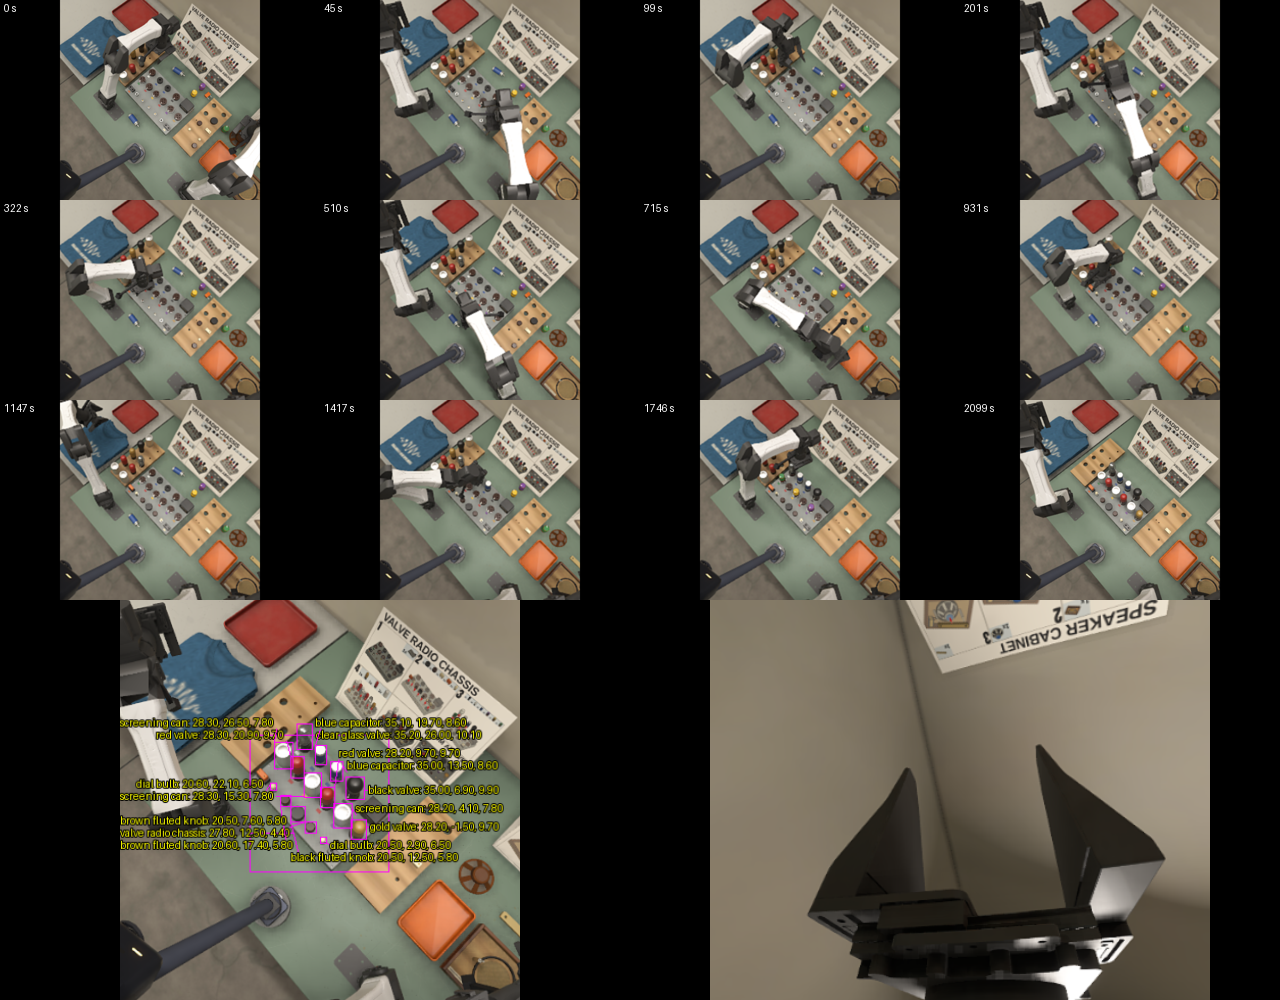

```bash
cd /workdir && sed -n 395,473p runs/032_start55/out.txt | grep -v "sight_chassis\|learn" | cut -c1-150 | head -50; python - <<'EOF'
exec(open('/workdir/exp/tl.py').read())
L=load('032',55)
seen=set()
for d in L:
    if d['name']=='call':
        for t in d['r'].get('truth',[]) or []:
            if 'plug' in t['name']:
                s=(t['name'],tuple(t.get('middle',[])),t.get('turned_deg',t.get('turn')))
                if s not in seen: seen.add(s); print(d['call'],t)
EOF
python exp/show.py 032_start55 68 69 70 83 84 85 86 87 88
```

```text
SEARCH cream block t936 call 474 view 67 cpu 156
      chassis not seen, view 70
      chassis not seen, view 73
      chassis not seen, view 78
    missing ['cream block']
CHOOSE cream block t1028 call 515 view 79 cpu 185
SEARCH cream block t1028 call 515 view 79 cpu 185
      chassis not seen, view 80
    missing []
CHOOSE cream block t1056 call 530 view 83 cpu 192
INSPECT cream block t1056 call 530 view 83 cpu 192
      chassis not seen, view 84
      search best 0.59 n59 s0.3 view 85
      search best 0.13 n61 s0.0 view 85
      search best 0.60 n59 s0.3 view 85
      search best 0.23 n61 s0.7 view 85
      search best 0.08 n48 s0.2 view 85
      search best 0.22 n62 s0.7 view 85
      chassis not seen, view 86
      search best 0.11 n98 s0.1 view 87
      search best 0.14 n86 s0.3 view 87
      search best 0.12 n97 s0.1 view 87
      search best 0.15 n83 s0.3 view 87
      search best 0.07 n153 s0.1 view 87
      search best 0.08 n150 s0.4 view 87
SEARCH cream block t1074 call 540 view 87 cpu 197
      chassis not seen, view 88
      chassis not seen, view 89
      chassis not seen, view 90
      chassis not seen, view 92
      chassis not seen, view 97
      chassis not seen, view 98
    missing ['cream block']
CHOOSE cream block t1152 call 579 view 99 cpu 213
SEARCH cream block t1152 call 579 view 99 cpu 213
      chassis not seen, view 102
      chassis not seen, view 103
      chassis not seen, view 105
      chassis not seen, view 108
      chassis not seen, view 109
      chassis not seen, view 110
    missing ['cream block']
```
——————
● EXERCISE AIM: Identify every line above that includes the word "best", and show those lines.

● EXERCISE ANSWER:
      search best 0.59 n59 s0.3 view 85
      search best 0.13 n61 s0.0 view 85
      search best 0.60 n59 s0.3 view 85
      search best 0.23 n61 s0.7 view 85
      search best 0.08 n48 s0.2 view 85
      search best 0.22 n62 s0.7 view 85
      search best 0.11 n98 s0.1 view 87
      search best 0.14 n86 s0.3 view 87
      search best 0.12 n97 s0.1 view 87
      search best 0.15 n83 s0.3 view 87
      search best 0.07 n153 s0.1 view 87
      search best 0.08 n150 s0.4 view 87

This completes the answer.